1.8

Questions and Answers

What is the primary technique discussed that enhances the speed of program execution?

Batch processing

Instruction unrolling

Pipelining (correct)

Multithreading

What does instruction-level parallelism allow programmers and compilers to do?

Think of hardware as executing instructions sequentially (correct)

Ignore the hardware's capabilities

Execute instructions randomly

Force programmers to write programs in assembly language

Which of the following statements best reflects the historical perspective on explicit parallel programming?

There has been significant doubt about its successful implementation. (correct)

It is the preferred method for all modern programming.

Companies that previously depended on it have mostly succeeded.

It has always been well accepted by programmers.

What is a potential challenge for programmers regarding parallel hardware?

Rewriting programs to take advantage of parallelism

Why was the push for explicitly parallel programming considered risky in the past?

Previous companies that tried similar changes failed.

Which processor had the highest performance value listed?

Intel Xeon EE 3.2 GHz

What is the performance value of the Digital Alphastation 5/500?

481

Which processor operates at a frequency of 66 MHz?

HP 9000/750

Which of the following devices had a processing speed of 1.0 GHz?

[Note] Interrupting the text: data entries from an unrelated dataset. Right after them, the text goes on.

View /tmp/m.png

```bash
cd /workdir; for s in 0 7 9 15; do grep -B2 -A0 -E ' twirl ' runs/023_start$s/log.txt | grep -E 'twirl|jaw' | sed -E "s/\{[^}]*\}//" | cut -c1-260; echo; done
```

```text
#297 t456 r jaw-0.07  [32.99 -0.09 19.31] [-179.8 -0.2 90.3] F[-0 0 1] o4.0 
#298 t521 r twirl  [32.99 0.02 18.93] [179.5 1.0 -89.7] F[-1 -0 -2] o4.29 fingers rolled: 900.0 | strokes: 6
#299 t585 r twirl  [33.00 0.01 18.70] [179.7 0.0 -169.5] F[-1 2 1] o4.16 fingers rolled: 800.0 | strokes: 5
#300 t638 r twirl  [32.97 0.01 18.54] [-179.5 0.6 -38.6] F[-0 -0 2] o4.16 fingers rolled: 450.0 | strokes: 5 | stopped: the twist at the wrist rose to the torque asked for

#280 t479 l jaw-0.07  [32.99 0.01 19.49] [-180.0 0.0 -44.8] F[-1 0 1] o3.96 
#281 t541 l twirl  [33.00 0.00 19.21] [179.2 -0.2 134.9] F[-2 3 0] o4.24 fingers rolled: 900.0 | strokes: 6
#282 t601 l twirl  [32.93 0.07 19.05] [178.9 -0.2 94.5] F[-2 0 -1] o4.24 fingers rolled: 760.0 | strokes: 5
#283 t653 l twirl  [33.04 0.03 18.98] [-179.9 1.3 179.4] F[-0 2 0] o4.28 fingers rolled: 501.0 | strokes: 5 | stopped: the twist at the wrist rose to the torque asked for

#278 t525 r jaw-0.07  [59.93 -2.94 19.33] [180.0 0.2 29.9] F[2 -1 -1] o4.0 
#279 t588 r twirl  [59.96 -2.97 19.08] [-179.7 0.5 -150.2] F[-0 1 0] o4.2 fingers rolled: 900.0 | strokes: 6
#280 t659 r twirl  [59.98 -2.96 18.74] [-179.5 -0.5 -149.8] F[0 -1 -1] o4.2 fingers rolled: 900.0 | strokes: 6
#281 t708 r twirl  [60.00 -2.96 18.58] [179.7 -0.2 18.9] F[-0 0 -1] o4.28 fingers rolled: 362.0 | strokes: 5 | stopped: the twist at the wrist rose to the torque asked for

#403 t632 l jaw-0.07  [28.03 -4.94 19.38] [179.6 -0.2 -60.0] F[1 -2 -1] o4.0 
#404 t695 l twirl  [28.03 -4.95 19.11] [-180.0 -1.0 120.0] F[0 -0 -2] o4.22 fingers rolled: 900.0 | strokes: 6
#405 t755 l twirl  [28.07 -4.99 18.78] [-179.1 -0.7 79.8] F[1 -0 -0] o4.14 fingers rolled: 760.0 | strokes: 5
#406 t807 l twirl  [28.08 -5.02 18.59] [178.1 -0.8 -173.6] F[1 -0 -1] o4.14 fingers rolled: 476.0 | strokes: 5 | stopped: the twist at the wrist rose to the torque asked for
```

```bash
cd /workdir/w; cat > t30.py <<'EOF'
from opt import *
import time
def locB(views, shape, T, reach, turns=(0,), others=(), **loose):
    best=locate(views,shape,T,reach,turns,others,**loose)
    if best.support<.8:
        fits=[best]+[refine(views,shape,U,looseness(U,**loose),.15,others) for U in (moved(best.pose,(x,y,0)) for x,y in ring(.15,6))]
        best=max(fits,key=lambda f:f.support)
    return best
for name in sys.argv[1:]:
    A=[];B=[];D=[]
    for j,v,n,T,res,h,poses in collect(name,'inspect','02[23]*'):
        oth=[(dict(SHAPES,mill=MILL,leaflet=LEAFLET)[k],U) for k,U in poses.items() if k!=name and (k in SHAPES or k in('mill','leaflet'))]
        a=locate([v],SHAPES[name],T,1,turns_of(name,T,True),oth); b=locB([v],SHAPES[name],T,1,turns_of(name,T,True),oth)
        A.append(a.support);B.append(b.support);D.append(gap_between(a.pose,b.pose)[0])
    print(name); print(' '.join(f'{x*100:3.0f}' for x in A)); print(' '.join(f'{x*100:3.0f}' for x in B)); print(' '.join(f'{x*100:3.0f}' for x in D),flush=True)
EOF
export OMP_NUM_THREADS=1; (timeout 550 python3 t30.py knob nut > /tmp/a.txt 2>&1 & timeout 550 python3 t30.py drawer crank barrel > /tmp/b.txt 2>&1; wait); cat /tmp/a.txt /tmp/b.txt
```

Intel VC820 motherboard, 1.0 GHz

What was the performance growth rate for processors as recorded around 2008?

23%/year

What was the average processor performance growth prior to the mid-1980s?

25% per year

What factor increased processor performance growth to about 52% since the mid-1980s?

More advanced architectural and organizational ideas

What is one major reason why it has been difficult for programmers to write explicitly parallel programs?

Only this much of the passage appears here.